In this completely student-written proposal, my students wrote,
“We have been learning and responding to God’s call to do justice, love mercy and walk humbly with Him through the Trinity Institute and we firmly believe in the importance of empowering youth to carry out this work. Our involvement in the Trinity Institute has sparked our passions to see the broad impact of God’s love and justice on earth as we utilize our leadership skills and resources to act on such passions in meaningful ways. With such experiences, we aspire to expand the breadth and depth of young people’s impact on various critical social problems in a significant and relevant way. This, we believe, is our role as stewards on this earth. The Micah Conference seeks to unify youth across the nation and provide them with the knowledge and skills necessary in order to bring justice to their communities”.
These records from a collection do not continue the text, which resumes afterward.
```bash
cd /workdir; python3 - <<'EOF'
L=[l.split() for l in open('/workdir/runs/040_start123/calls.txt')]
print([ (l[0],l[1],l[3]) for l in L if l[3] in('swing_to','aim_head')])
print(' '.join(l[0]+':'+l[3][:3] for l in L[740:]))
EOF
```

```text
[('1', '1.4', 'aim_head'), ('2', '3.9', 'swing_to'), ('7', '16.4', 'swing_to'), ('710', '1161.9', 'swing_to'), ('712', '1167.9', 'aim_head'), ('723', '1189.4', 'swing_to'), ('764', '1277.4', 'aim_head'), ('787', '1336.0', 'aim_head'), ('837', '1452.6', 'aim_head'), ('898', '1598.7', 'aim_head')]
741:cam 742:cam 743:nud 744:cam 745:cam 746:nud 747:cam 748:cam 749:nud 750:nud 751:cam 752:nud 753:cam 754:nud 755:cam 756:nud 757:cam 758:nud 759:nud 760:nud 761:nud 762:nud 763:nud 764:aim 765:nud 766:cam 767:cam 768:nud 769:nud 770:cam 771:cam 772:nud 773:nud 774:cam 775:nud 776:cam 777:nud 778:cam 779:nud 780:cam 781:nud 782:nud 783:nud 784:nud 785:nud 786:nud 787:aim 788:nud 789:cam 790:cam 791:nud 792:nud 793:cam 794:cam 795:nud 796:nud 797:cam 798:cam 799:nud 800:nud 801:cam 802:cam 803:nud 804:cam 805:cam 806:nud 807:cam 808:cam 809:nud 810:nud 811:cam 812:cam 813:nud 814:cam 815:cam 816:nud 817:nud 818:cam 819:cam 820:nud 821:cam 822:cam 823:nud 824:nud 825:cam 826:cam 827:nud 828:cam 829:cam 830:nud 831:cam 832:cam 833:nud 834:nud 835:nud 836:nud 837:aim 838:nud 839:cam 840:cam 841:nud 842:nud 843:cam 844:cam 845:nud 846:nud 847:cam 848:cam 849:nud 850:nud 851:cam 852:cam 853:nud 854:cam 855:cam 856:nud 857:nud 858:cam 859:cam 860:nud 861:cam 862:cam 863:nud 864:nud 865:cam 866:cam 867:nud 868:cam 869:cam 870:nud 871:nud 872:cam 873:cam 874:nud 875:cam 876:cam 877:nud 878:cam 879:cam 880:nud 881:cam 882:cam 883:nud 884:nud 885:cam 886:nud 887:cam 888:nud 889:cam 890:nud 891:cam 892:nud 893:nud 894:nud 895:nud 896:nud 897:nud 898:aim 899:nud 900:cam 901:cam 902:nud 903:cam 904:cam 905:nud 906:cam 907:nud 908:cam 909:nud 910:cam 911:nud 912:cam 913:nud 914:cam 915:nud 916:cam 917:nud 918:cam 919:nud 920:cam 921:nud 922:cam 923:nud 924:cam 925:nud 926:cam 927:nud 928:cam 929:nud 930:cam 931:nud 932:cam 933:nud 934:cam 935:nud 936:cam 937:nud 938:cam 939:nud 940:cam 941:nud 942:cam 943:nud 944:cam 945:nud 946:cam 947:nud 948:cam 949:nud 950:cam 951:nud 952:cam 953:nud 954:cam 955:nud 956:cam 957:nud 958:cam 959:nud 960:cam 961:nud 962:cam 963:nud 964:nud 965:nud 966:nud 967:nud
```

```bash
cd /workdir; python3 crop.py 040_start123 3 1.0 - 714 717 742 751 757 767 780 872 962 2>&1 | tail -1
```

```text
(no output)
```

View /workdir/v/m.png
Wow, these are the words of 16 and 17 years old students! They spoke of the way the Trinity Institute has sparked their passion to see God’s work. They were inspired!
Culture Matters
Whether it be student-initiated anti-human-trafficking campaigns, local development projects, or the Micah Conference, ideas like this happen often in our school and through the Trinity Institute. Over the years, many colleagues around the country have asked how I developed student leadership programming and for concrete steps to train students to take responsibility, assume leadership, and accomplish great things.
My answer: it has never been about developing programs; it has always been about forming a culture.
Let me be clear – the Micah Conference did not happen by accident. But it also did not happen through something that I said or did. While certain specific curricula and programs were helpful in providing these students with practical leadership skills, it is very hard for a stand-alone program to inspire authentic passion to engage the world, creativity to generate fresh ideas, courage to take risks on something like this, and a deep love for this broken world. I believe that the driving force behind their initiative, courage, and social entrepreneurship was the air in our school – the sense that young people were valued, trusted, capable, purposeful, and destined for great things. Culture matters and makes educational programming possible.
Building a Culture
So, how does one shape a culture that is conducive to inspiring and developing young leaders? I started Trinity Institute in 2007 and no one knew what it really was (in honesty, I didn’t either). Some thought it was an afterschool club while others thought it was just another community service program. But, I soon thought of it as a culture formation process for the school. I began to generate conversations about educational purposes, global engagement, human flourishing, and our participation in God’s restorative work with students and colleagues.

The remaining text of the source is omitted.